Director: Carlos Javier Rodríguez

Editor: Santiago Masetti

Email: editor@cubaesotrahistoria.com.ar

Cierran empresas estatales con saldos negativos

Un grupo importantes de empresas estatales cubanas que terminaron el año 2014 con saldos negativos en su gestión serán cerradas como parte de la nueva política económica gubernamental que se lleva a cabo en la nación caribeña.

Carlos Javier Rodríguez En Economía July 18, 2015

Esta semana el principal diario nacional cubano Granma da un impactante noticia en el área de la Economía cuando anunció el cierre de 24 empresas estatales que reportaron pérdidas económicas negativas y reiteradas desde el año 2012, algo que va en contra de la nueva política gubernamental.

Ciento veinte y tres empresas estatales terminaron el año 2014 con saldos negativos en su gestión y es por ello la decisión de extinguirlas tiene que ver con la conducta negativa que desde años atrás mantienen en sus resultado.

Mientras otras seis empresas que igualmente fueron evaluadas y que aportaron los malos resultados en el 2014 le aprobaron dar un plazo de un año para revertir su situación la cual fue presentada a los diputados nacionales reunidos recientemente en la Comisión de Asuntos Económicos de la Asamblea Nacional.

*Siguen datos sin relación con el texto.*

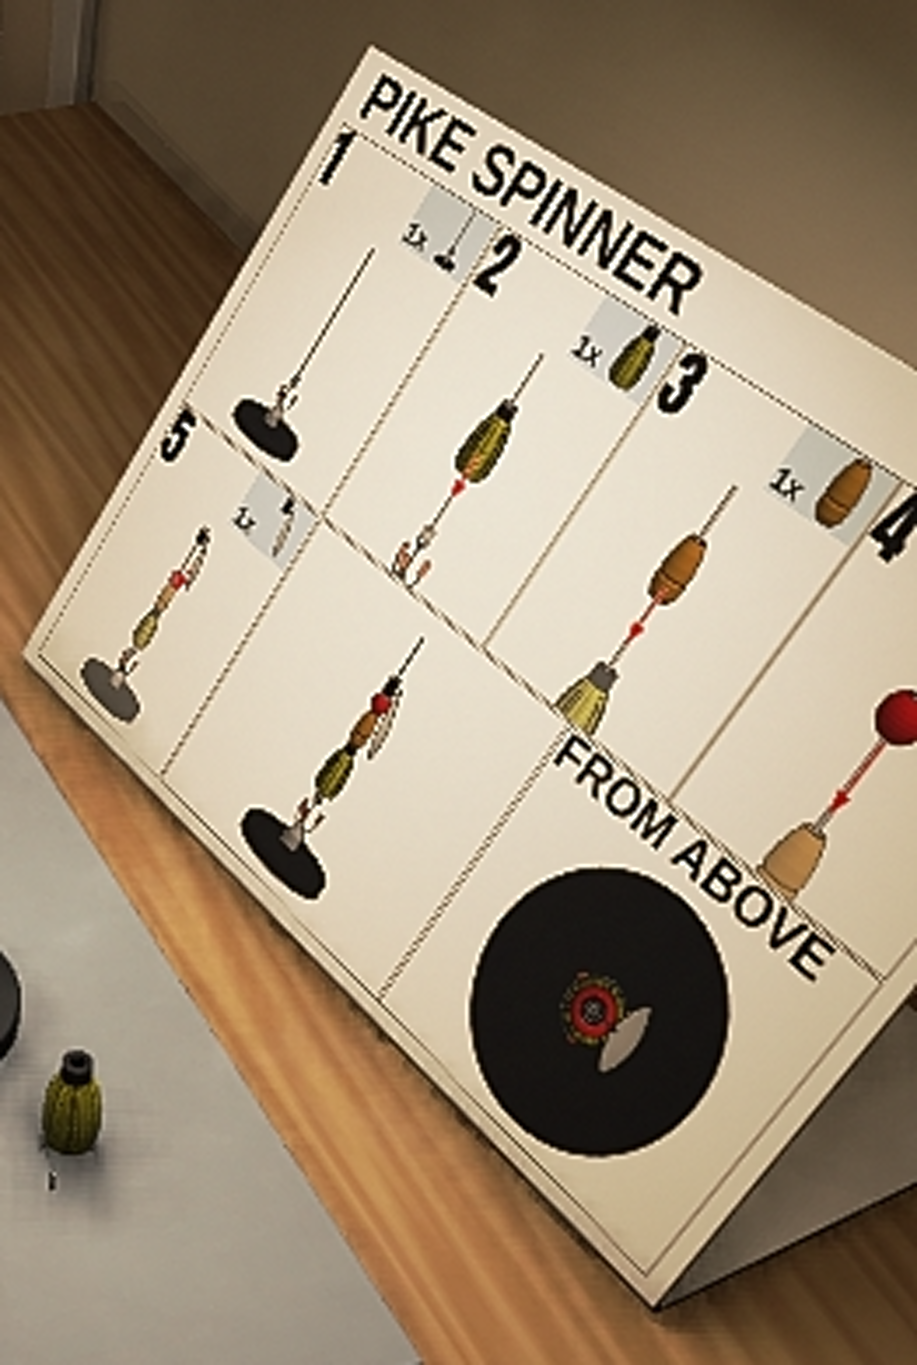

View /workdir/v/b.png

Por cambios en el sistema de financiación y previsto por la propias entidades durante el presente año 2105 otras 26 serían recuperadas de acuerdo con lo que publicó el diario de mayor circulación del país y órgano oficial del Partido Comunista Cubano.

Los parlamentarios llamaron la atención sobre las “consecuencias sociales” de estas deficiencias y criticaron los problemas en la “gestión” de las empresas agrarias, las “debilidades” en su dirección y la “falta de programas” de desarrollo sobre la base de la ciencia y las inversiones.

Durante las fiscalizaciones realizadas por los diputados en dicho periodo se comprobó, que en los primeros meses del 2015 existían entidades que no tenían en su poder el plan aprobado. Se evidenció, además, que aún persisten dificultades en el proceso de planificación, pues en varias empresas lo previsto difiere sobremanera de lo real obtenido.

Ello fue valorado de inaceptable por los parlamentarios, quienes reconocieron que mientras existan estas problemáticas no puede ha­blarse de desarrollo sostenible. De igual forma, insistieron en que los análisis superen el ámbito empresarial y tengan en cuenta las consecuencias negativas de las pérdidas en la satisfacción de las necesidades de la población.